Five years ago, on the heels of a few setbacks and a sorry breakup, I got a dog. My first.
The decision was as thought out as anything life changing can be, as in, not very well thought out at all because how can you decide on the unknown? I realized that I don't get along with people, I live a life with no responsibilities beyond getting myself out of bed and washed in the morning (and getting out of bed proves harder to do than you'd think), a life of utter self-indulgence when you look at it. I was living a life very much as I'd lived it since the age of 18, as a student....relentless "what do I want now, how can I make ME happy now?" and it was frankly boring.
So, with no partner and no children to look after I decided on a dog, a very small one because I am actually afraid of dogs. I thought tiny would be easier. I have had a great many cats in my life and a cat didn't answer the urge -- they are too independent, I wanted something that needed me. Some reason NOT to head to a bar after work. I needed a reason to go home and to like it there.
Enter Bear, as seen to your right, a very teeny beast and one, I'm given to understand, only her owner could love. She is haphazard in terms of obedience, annoyingly yappy, and a bit of a fright to look at with her long hair that is almost constantly in dreadlocks because she despises being brushed and prefers to wash her own face. In fact, though her teeth are all of 1/8 of an inch long she can indeed draw blood if you have a brush in your hand. However, despite her flawed character she is decidedly my dog, never fully happy when I'm not with her (or so I try to believe). She likes to be nearby at all times, content to watch me read books if that's what's going on; when she sees the mascara come out she starts to cry at the bathroom door by way of persuasion, "please please take me with you". When I was most depressed over yet another hard breakup she sat at my feet and stared into my face, whimpering and crying as I did not allow myself to do.

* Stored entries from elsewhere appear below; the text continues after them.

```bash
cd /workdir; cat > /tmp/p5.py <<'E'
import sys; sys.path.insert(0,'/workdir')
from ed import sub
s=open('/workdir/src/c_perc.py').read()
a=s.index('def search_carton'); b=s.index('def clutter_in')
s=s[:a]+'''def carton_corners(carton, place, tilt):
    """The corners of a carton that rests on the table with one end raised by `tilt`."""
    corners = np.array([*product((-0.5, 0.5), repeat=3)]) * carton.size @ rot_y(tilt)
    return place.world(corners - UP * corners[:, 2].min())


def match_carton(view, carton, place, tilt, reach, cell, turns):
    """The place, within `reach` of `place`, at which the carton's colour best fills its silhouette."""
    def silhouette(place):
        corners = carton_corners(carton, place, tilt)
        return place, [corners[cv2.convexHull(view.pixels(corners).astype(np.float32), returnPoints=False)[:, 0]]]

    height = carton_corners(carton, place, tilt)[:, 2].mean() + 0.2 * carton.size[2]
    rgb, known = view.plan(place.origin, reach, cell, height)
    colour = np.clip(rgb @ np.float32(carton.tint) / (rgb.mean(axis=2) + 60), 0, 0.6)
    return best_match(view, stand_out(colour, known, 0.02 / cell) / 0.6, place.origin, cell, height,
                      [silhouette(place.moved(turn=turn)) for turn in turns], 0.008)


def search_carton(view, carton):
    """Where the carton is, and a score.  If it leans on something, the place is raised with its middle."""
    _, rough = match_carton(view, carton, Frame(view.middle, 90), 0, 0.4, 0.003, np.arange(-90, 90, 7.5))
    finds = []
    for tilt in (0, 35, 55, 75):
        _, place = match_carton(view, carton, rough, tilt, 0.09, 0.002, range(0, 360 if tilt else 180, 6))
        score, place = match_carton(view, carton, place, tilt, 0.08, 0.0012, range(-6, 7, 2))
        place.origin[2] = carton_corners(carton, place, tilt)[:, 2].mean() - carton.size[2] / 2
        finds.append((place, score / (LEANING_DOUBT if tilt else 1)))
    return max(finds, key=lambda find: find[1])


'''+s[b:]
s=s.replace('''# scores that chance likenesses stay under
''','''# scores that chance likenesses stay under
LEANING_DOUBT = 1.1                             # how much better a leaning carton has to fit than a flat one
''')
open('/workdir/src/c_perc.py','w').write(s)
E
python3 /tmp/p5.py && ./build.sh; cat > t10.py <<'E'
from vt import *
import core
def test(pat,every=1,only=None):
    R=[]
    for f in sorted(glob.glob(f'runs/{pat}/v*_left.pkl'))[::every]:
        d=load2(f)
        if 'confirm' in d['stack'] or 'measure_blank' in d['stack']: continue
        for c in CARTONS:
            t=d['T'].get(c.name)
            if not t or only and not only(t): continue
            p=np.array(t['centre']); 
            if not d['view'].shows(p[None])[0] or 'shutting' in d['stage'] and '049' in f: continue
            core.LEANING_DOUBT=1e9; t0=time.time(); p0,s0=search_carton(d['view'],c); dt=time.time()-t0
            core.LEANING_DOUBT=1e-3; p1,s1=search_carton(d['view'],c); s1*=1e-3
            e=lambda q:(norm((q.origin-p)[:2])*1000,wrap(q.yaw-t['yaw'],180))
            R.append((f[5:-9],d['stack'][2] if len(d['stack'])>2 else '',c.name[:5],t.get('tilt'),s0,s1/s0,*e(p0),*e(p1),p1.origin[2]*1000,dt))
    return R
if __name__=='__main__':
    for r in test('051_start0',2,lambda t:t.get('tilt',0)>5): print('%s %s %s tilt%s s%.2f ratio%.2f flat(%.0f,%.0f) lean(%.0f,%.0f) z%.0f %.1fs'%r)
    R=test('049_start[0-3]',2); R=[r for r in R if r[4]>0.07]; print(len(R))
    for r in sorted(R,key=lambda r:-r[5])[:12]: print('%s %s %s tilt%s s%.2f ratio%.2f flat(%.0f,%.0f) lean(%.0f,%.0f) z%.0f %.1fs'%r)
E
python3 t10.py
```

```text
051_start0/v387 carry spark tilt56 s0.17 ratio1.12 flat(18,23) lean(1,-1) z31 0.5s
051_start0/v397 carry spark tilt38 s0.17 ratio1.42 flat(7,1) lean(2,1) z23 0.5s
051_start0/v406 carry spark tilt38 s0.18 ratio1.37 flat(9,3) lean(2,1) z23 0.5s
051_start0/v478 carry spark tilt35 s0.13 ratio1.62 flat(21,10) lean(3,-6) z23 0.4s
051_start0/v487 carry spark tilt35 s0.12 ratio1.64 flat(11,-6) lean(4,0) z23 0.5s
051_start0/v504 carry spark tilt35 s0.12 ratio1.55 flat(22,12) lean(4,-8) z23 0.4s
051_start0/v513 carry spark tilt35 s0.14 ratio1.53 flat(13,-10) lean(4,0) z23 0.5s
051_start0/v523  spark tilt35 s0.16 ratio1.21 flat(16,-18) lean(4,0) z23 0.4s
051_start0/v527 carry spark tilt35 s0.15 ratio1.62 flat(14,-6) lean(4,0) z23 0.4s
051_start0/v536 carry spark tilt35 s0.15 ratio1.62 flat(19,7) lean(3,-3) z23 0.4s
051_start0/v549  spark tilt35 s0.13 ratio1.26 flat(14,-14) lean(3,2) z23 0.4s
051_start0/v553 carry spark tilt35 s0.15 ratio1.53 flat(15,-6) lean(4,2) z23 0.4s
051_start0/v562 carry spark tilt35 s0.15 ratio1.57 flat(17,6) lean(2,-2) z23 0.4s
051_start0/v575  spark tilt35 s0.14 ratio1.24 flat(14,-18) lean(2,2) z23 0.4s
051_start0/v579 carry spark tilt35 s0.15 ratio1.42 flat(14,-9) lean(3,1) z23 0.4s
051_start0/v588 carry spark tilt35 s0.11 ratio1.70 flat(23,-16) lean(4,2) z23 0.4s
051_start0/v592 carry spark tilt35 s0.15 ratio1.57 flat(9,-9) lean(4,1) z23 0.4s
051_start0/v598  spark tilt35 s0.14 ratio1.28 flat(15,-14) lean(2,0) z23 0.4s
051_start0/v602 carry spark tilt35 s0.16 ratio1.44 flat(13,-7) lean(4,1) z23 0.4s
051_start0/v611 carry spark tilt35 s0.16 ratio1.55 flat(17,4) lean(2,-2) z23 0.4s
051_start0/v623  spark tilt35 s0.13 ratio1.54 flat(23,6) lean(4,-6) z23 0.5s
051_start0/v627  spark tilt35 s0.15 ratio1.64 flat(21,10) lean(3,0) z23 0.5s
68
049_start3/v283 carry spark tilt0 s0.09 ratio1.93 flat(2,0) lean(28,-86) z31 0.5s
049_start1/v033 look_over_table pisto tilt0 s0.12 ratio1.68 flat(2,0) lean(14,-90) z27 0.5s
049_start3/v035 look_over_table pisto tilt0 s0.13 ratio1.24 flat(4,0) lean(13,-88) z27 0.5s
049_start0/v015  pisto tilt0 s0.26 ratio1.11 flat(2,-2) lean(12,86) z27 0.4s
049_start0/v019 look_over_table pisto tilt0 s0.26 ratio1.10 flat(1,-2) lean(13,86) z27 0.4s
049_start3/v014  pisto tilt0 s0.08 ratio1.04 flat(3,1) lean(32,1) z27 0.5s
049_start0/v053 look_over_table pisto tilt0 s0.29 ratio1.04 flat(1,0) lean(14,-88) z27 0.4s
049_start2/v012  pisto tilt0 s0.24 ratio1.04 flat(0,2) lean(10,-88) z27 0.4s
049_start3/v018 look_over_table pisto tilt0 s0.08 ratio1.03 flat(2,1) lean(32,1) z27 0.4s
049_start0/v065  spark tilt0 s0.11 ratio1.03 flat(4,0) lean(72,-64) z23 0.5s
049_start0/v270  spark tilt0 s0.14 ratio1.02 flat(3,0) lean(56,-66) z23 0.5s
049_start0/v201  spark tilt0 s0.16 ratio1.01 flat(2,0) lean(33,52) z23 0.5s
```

My only fear in life now is that somehow I will not perfectly look after her, and if real harm were to come to her, it would kill me. I don't know how people have courage to have children -- it must be terrifying to love anything or anyone that much.
And so we come to Edgar Sawtelle, a wonderful book sometimes told from a dog's perspective, about a relationship between a silent boy and man's (and a boy's) best friend. When the boy forgets himself and Almondine can lick his face, the dog spins with joy. The dog is the boy's voice and protector, the dog is thrilled to have a job to do.
Permeating this story is a sense of dread, quiet and almost hidden but there. You know that maybe on the next page or the one after it, something will break your heart. This is the way of mute beings whether they are silent because they cannot speak or silent because they don't know the words to use. They will break your heart because you want to protect them from what they cannot comprehend or communicate, and as such they are a victim to it.
I don't know what doom is impending, just that I feel it. I have not finished this gorgeous book. But you should start it as well.